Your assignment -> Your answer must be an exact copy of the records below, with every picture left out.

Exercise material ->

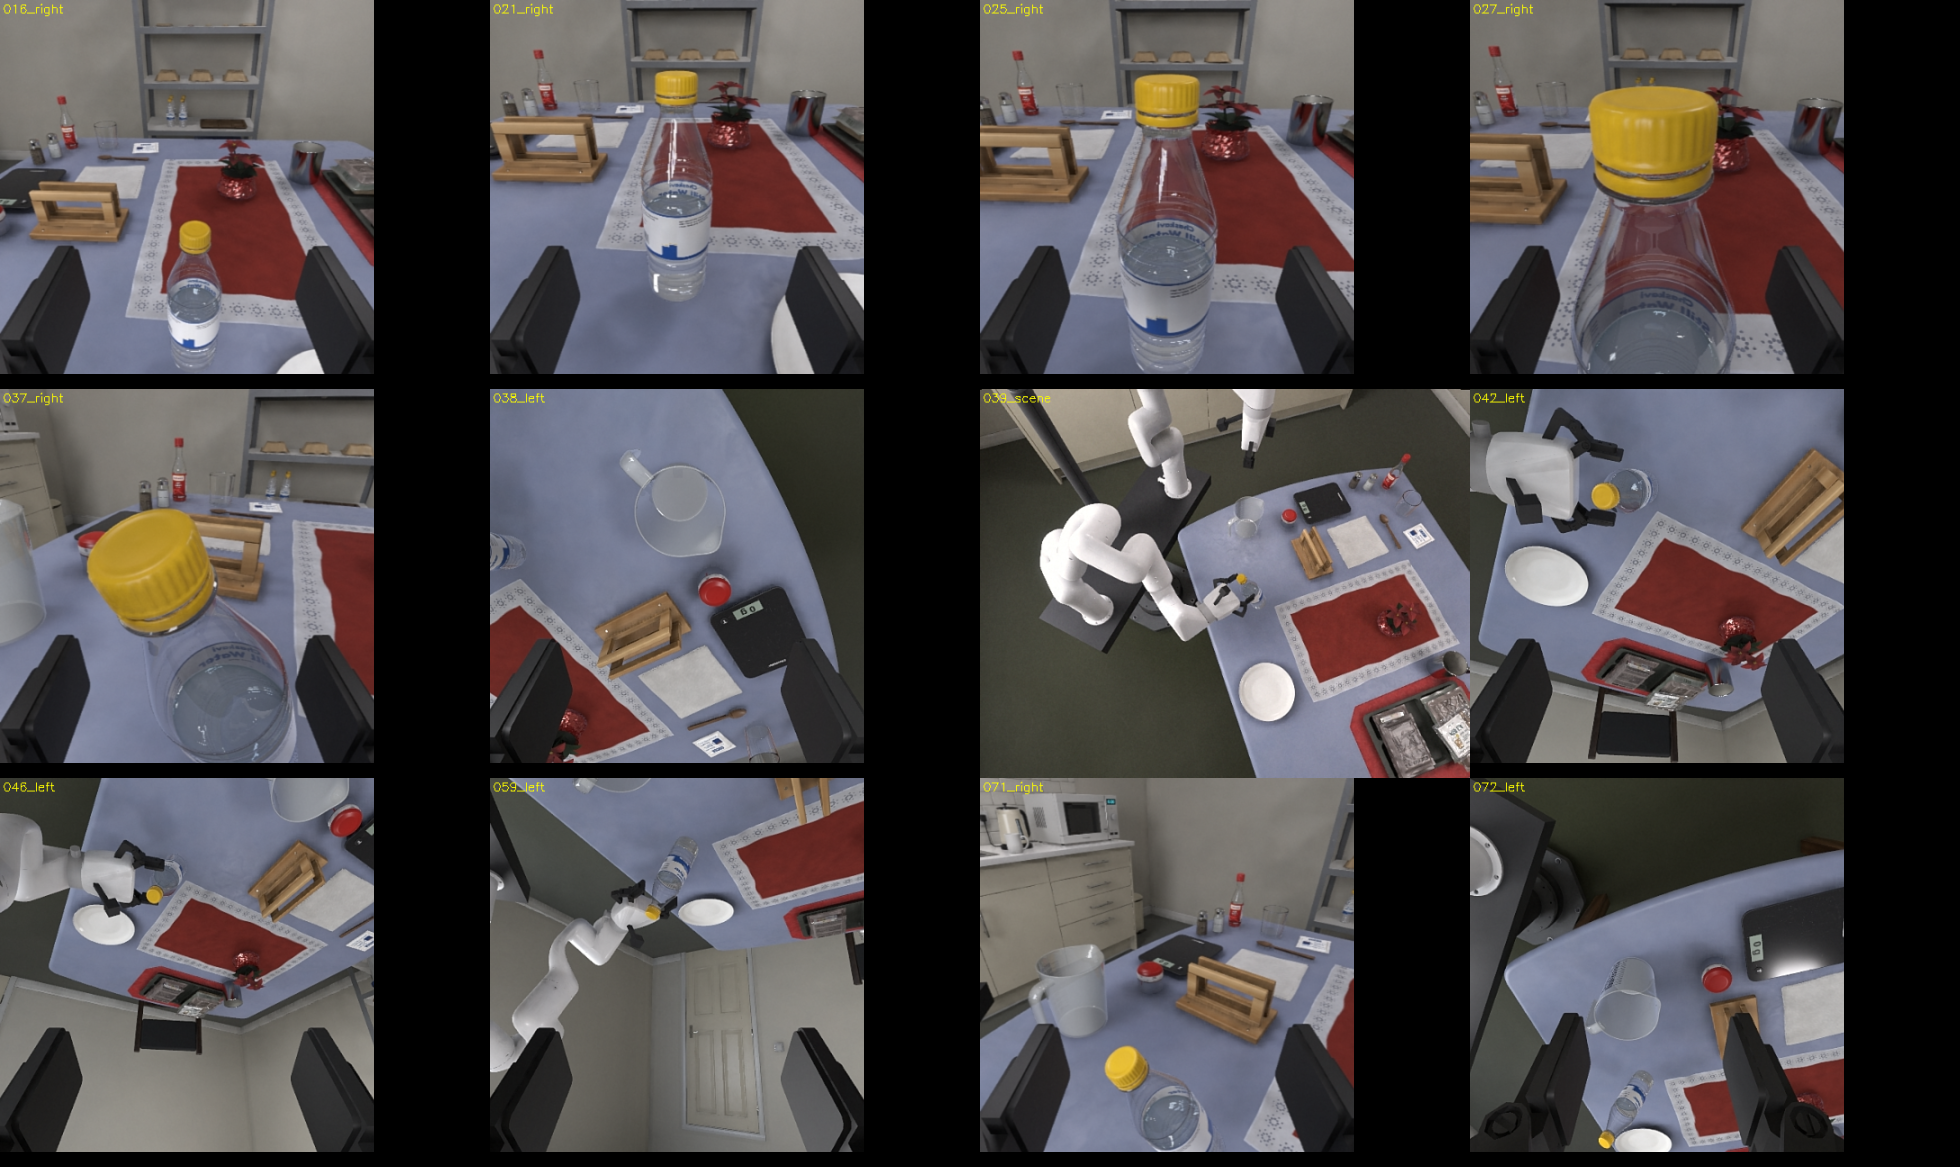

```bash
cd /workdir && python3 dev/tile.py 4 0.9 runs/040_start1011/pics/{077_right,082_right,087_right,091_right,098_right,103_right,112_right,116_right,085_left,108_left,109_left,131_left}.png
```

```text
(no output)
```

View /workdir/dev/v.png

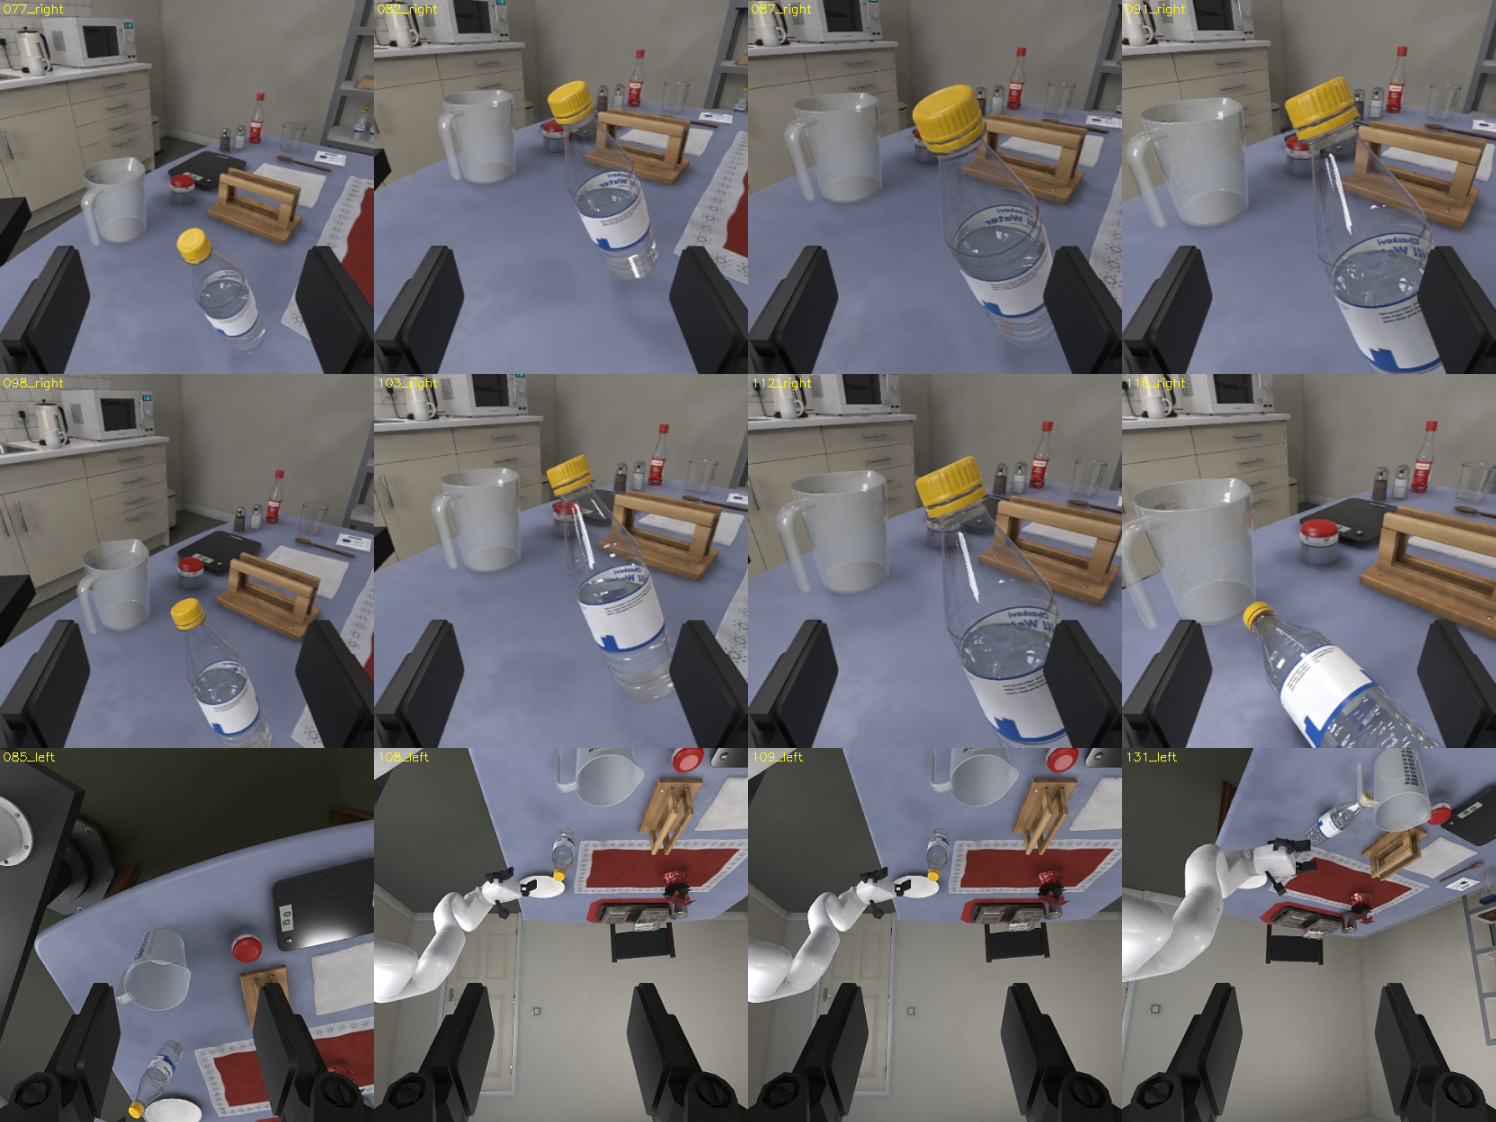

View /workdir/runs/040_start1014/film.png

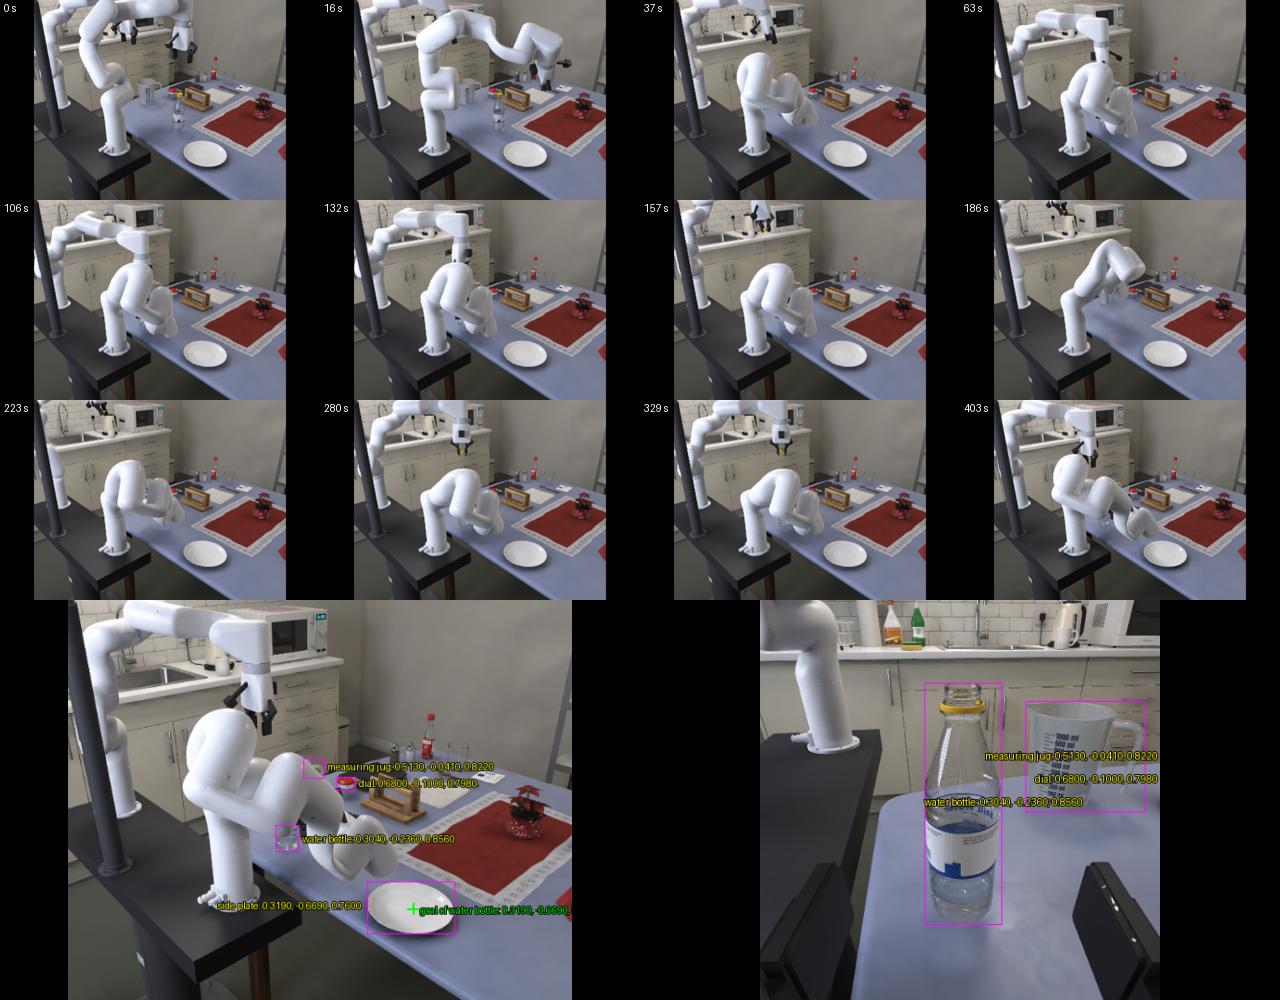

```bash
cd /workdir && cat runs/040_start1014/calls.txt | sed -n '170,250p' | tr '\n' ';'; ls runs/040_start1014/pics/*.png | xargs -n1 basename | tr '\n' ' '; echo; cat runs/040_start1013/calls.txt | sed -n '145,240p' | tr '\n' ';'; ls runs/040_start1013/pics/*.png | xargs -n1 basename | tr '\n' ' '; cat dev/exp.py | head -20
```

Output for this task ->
```bash
cd /workdir && python3 dev/tile.py 4 0.9 runs/040_start1011/pics/{077_right,082_right,087_right,091_right,098_right,103_right,112_right,116_right,085_left,108_left,109_left,131_left}.png
```

```text
(no output)
```

View /workdir/dev/v.png


View /workdir/runs/040_start1014/film.png


```bash
cd /workdir && cat runs/040_start1014/calls.txt | sed -n '170,250p' | tr '\n' ';'; ls runs/040_start1014/pics/*.png | xargs -n1 basename | tr '\n' ' '; echo; cat runs/040_start1013/calls.txt | sed -n '145,240p' | tr '\n' ';'; ls runs/040_start1013/pics/*.png | xargs -n1 basename | tr '\n' ' '; cat dev/exp.py | head -20
```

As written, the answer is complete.